If there is extra time at the end of a class, consider allowing your students to create something of Garageband or Musescore. Composing music has been shown to increase the strength between neural pathways related to language, and to reduce stress overall.
Tips and Resources for Parents
- Start with weekly ear training or basic online music games
- Encourage experimentation with music technology overall, explore new music apps with your children
- Learn a little music theory to better understand your students practice process and experience
Ear training can be started at any age, and is an excellent way to study music with your student if their instrument is stuck in the repair shop. With the help of music technology, we don’t need a home piano to study classical ear training anymore.

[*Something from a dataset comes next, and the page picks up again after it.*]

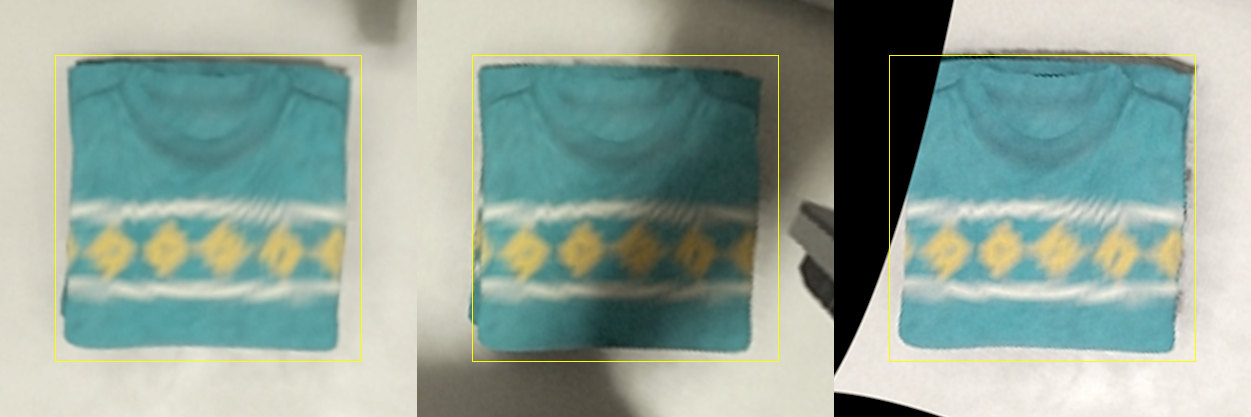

Fun Music Games and Experments for Younger Students:
Ear Younger students will enjoy playing the following music games with parents:
- PBS Music
- Classics for Kids
- Chrome Music Lab
While PBS Music doesn’t touch on a ton of national standards, if you can find a safe and fun site for your students to gain more exposure to music with, then that is excellent.
Classics for kids provides interactive puzzles and exposure to standard classical literature. When I had an elementary classroom, I used these games when I had a little extra time, or when a sub come in.
Chrome Music Lab is an excellent interactive music experiment site for students to expore with a parent at their side. Be sure to point out elements like same and different, tone, and patterns.
While this is a little more about music than music tech, if you have an older student in band, take a peek at the site Music Theory For Parents. This will help you understand a little more of what your student is practicing when they’re at home or on Zoom!
Music technology is quickly being integrate into our public schools across the country. Make your student’s classroom or home study session a little more interesting with the help of music tech. Remember, music still connects us all, whether we are in person, or on another Zoom.